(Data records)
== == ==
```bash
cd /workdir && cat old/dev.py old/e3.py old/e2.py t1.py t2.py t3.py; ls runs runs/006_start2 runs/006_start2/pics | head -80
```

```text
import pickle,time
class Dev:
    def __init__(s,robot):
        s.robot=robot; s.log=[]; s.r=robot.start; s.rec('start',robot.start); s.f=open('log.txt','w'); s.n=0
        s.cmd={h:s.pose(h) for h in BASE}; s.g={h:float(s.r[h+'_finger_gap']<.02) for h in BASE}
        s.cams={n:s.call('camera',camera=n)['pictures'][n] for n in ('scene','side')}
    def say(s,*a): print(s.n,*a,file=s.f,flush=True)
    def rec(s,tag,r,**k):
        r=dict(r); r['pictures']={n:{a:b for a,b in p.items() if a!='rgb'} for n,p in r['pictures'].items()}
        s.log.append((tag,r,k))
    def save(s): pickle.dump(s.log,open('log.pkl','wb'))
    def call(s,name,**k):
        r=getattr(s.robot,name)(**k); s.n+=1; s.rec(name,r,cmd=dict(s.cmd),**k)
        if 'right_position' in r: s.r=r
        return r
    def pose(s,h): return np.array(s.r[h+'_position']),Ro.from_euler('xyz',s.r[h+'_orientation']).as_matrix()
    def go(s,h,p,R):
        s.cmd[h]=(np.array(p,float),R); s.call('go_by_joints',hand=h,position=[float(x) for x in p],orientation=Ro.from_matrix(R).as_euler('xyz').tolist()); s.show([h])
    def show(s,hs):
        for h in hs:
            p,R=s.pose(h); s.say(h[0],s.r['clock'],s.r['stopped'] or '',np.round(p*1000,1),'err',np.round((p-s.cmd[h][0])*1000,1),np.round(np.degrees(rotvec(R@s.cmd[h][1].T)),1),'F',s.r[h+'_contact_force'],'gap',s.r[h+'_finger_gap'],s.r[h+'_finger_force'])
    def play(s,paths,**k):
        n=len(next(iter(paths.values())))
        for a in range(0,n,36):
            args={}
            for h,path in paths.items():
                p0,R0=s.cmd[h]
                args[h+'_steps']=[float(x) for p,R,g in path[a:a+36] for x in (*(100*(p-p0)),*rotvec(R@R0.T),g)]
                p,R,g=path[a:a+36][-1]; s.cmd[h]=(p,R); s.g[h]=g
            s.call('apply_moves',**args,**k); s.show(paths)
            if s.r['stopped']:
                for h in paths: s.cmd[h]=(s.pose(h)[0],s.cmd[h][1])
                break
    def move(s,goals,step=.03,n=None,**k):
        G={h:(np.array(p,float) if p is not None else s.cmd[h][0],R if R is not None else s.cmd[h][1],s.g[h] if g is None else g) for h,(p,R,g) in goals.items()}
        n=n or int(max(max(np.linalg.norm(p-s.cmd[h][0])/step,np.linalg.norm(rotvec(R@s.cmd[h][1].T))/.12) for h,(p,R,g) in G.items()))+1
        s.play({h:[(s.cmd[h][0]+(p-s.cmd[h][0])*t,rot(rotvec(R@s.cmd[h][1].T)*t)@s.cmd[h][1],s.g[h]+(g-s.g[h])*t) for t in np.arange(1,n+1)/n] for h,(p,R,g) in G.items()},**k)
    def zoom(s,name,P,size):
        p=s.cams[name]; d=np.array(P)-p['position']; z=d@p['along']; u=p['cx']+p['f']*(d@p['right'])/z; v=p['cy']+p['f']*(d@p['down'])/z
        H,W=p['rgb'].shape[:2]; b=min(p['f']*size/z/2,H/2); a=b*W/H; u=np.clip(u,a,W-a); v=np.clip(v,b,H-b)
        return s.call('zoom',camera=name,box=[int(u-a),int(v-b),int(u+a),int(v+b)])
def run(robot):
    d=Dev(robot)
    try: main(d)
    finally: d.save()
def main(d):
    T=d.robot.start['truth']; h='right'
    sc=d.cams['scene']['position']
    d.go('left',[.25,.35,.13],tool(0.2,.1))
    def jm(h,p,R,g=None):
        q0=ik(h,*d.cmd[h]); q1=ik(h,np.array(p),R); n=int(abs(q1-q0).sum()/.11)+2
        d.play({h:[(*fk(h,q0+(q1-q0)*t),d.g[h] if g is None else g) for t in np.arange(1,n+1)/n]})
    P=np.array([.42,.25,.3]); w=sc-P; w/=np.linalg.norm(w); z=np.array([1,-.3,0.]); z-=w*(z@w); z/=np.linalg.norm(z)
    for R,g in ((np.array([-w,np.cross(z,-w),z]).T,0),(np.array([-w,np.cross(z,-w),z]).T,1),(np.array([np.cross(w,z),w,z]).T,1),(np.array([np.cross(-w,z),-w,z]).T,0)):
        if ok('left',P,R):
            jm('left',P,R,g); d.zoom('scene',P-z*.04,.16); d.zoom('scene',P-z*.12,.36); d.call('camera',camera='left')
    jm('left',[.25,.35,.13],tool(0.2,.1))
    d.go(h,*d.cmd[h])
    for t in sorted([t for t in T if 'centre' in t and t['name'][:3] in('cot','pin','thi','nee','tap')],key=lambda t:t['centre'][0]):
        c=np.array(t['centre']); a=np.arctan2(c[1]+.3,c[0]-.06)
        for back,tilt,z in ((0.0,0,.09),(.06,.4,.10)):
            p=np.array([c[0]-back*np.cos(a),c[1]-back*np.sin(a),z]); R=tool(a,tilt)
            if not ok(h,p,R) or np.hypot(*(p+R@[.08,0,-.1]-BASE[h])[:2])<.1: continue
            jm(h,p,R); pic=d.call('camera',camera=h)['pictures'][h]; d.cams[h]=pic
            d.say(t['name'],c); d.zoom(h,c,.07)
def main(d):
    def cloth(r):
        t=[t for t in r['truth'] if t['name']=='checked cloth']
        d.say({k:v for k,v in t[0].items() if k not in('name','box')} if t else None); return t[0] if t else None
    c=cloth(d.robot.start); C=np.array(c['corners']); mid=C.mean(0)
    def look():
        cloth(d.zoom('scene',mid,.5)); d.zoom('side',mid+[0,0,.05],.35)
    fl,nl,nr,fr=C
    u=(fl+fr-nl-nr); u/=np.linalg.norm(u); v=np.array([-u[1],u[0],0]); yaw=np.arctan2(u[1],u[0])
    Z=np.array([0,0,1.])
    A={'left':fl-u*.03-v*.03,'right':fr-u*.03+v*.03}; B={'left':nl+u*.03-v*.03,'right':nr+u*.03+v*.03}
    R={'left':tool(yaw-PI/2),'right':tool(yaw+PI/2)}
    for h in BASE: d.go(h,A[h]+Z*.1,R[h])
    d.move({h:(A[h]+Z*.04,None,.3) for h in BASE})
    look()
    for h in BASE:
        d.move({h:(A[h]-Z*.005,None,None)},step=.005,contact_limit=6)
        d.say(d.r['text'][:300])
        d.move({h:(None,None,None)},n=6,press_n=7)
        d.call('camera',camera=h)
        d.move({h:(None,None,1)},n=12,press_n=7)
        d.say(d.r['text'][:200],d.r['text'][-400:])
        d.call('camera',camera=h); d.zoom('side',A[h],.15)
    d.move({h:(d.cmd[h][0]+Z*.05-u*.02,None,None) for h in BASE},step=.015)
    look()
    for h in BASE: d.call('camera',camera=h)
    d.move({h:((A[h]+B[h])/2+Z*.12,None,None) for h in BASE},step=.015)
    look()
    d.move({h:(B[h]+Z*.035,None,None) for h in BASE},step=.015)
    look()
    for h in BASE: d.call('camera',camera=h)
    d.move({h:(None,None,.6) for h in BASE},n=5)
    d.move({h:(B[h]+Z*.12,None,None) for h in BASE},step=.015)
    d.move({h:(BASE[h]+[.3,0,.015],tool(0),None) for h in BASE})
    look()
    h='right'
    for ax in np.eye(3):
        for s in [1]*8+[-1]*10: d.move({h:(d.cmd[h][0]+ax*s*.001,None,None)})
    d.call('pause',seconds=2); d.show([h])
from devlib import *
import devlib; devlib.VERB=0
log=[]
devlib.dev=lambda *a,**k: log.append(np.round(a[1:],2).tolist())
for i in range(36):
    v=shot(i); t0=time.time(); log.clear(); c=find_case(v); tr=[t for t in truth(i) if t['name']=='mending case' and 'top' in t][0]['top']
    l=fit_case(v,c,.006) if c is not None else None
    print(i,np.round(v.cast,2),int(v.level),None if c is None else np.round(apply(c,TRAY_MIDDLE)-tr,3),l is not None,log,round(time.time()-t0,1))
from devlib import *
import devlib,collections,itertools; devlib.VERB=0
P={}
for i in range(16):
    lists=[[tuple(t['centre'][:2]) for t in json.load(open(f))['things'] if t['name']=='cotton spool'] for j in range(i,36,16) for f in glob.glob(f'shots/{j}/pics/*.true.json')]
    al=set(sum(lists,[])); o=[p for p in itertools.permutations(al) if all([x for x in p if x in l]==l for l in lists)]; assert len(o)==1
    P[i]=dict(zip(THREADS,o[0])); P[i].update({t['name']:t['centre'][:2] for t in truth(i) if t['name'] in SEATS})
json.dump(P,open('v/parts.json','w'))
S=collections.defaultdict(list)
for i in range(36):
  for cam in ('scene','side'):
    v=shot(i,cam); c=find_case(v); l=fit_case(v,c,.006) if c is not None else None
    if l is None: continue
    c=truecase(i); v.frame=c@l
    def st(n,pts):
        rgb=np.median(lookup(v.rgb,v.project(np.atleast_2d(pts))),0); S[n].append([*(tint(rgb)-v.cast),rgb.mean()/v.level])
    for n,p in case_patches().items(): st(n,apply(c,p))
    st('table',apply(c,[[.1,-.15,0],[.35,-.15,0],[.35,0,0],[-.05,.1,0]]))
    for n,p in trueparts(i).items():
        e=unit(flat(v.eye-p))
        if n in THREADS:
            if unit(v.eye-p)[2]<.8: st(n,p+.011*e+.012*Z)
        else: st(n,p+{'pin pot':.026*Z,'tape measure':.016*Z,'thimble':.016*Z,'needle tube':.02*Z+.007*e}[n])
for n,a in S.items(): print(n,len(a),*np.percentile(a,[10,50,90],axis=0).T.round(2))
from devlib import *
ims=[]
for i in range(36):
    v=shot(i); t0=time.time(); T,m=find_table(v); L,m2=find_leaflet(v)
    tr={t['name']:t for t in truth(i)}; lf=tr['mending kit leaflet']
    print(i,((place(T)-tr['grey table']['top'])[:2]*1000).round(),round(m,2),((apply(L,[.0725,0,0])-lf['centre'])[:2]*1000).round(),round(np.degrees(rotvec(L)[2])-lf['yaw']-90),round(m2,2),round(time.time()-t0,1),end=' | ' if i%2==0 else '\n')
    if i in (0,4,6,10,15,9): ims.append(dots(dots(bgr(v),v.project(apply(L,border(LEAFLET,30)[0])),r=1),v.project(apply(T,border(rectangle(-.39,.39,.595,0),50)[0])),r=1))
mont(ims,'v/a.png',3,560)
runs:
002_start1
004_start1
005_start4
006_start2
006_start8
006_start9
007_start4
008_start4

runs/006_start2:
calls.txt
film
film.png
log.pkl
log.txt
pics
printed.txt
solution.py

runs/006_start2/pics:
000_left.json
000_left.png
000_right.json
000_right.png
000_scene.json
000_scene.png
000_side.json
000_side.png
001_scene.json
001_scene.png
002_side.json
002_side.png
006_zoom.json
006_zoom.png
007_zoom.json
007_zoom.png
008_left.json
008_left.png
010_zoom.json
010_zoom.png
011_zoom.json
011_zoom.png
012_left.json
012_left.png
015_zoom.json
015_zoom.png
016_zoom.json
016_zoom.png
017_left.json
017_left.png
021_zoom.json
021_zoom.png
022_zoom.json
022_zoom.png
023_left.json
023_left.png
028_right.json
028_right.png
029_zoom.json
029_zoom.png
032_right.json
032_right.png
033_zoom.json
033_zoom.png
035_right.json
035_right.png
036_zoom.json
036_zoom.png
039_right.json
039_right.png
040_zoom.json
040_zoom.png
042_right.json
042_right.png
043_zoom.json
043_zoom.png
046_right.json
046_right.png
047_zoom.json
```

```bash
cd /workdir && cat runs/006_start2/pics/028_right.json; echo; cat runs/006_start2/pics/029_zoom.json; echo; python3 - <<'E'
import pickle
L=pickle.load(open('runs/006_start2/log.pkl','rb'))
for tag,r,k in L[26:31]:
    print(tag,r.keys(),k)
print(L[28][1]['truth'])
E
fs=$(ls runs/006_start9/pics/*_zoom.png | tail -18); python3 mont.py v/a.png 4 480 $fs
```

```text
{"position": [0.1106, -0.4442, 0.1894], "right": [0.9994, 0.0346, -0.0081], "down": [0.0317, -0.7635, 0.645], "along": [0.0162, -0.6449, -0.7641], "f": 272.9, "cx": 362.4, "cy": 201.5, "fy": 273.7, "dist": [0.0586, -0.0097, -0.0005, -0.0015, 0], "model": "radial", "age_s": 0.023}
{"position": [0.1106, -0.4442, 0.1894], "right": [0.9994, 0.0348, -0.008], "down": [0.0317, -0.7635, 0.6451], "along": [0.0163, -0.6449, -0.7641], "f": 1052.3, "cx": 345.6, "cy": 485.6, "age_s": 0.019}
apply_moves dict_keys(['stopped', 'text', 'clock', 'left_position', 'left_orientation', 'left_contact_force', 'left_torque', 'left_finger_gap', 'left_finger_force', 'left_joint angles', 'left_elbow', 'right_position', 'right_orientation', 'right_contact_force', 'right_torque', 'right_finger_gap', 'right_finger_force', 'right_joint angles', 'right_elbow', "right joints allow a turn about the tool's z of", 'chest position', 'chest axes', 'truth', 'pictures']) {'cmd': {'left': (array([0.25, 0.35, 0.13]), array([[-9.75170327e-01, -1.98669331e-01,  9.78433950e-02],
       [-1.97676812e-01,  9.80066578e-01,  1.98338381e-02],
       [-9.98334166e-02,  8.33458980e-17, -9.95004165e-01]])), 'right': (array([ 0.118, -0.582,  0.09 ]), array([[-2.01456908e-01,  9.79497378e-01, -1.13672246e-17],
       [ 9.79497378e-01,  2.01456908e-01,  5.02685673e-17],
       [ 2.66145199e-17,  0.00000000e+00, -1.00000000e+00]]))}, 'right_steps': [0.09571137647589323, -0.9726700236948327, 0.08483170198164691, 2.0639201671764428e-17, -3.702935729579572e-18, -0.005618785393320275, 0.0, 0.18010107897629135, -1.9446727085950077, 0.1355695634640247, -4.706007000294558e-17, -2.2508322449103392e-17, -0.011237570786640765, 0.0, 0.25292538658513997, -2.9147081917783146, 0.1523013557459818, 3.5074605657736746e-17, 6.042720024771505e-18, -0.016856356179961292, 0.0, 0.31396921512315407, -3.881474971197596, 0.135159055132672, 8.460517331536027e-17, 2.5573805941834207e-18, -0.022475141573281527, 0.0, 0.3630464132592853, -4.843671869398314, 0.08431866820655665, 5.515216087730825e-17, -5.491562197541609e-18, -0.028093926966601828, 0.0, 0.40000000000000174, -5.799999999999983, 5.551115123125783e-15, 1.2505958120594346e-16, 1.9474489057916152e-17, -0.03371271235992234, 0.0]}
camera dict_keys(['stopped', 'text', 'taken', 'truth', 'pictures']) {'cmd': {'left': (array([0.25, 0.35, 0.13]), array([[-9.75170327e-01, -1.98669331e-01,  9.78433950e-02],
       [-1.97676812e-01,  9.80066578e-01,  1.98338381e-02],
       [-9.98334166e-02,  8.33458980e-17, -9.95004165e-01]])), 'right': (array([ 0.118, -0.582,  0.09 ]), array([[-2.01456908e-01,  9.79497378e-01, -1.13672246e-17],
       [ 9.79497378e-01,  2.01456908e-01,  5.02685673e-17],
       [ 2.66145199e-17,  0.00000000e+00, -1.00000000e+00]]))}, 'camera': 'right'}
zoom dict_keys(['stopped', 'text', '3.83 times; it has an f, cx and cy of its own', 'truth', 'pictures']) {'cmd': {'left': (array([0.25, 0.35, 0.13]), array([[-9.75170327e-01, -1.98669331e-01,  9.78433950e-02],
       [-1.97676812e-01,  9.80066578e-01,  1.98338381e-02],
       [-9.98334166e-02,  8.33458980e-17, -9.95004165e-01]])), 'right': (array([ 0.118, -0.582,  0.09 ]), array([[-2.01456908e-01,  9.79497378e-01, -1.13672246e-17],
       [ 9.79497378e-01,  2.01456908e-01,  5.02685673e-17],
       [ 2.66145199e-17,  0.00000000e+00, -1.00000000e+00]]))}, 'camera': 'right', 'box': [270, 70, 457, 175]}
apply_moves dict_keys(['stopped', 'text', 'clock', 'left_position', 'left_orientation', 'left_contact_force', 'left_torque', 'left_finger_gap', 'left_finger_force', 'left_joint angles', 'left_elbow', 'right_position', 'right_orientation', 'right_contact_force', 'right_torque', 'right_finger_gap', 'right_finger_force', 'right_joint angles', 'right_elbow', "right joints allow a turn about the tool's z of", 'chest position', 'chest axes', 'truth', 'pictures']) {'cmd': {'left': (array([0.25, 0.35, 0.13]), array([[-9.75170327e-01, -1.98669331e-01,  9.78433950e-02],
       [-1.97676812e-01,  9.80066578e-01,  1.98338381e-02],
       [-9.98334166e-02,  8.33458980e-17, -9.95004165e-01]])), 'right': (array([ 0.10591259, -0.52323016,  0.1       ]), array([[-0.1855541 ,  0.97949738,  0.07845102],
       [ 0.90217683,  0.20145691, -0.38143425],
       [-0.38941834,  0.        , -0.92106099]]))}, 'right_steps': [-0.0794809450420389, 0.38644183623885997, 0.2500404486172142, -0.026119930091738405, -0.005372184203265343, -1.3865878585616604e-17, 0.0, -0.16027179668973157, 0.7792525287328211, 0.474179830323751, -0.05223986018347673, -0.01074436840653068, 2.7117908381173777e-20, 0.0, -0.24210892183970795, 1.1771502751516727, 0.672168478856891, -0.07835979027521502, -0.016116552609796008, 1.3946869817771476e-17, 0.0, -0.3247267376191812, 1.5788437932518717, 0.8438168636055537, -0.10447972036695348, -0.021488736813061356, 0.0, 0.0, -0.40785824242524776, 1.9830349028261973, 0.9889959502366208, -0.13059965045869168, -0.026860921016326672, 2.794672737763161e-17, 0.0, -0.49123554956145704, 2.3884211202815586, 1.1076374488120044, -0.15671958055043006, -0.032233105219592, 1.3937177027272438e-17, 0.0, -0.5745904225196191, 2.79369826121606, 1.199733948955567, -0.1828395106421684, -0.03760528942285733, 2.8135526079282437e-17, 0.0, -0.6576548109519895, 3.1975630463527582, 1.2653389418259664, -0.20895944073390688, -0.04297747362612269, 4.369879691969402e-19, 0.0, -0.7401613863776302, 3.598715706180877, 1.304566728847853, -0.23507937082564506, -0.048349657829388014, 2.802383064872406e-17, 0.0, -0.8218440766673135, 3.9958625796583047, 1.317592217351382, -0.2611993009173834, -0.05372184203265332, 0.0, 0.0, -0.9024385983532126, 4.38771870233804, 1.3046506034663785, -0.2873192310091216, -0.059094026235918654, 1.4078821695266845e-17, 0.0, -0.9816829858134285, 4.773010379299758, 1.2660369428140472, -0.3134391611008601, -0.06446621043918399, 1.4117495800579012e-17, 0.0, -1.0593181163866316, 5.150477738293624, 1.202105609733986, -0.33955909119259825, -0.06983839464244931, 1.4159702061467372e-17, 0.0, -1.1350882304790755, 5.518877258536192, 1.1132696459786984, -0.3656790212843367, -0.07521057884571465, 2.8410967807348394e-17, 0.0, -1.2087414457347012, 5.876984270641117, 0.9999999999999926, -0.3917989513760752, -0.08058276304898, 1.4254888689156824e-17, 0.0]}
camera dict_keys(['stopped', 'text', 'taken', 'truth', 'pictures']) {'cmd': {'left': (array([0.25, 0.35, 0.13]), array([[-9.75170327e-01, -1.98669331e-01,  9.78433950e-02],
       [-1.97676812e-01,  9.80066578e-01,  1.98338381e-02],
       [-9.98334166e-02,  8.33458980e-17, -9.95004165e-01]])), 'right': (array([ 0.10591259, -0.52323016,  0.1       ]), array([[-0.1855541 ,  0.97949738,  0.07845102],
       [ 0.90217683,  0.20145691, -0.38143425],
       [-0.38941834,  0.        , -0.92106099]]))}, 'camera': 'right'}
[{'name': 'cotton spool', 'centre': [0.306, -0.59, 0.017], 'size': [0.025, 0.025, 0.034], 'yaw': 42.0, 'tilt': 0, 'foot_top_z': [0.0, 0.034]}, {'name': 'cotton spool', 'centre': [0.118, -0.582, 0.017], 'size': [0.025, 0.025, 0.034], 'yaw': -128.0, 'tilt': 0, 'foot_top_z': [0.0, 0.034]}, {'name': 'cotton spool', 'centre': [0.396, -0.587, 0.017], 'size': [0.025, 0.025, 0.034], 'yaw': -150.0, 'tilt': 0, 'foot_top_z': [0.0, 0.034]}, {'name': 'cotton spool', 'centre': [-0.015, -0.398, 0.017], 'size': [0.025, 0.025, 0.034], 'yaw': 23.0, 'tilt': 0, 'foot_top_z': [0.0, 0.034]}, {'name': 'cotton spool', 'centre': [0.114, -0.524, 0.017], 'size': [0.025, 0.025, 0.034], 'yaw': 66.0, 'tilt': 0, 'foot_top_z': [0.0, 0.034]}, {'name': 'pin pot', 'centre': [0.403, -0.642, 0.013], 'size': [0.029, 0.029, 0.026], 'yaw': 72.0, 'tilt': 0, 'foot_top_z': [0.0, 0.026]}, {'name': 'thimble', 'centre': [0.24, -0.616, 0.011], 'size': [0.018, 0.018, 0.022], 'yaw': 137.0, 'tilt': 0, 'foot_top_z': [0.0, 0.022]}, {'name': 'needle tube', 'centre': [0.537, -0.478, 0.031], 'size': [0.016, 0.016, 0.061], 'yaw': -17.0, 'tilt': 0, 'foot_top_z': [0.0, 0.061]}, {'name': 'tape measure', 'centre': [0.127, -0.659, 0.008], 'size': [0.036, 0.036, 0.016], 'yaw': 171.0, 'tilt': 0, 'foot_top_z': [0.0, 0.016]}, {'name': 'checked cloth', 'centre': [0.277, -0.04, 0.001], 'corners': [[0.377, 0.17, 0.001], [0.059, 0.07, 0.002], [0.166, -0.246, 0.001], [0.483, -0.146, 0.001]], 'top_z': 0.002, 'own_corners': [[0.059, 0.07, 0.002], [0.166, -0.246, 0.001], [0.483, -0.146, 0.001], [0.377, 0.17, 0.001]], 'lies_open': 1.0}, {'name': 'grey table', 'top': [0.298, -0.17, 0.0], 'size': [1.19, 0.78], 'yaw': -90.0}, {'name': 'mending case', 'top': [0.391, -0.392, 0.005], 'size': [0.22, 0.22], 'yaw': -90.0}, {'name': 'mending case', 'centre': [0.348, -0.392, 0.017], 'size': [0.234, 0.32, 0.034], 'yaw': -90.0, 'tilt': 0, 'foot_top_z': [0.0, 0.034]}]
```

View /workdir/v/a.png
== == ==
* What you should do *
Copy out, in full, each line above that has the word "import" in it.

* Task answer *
import pickle,time
from devlib import *
import devlib; devlib.VERB=0
from devlib import *
import devlib,collections,itertools; devlib.VERB=0
from devlib import *
import pickle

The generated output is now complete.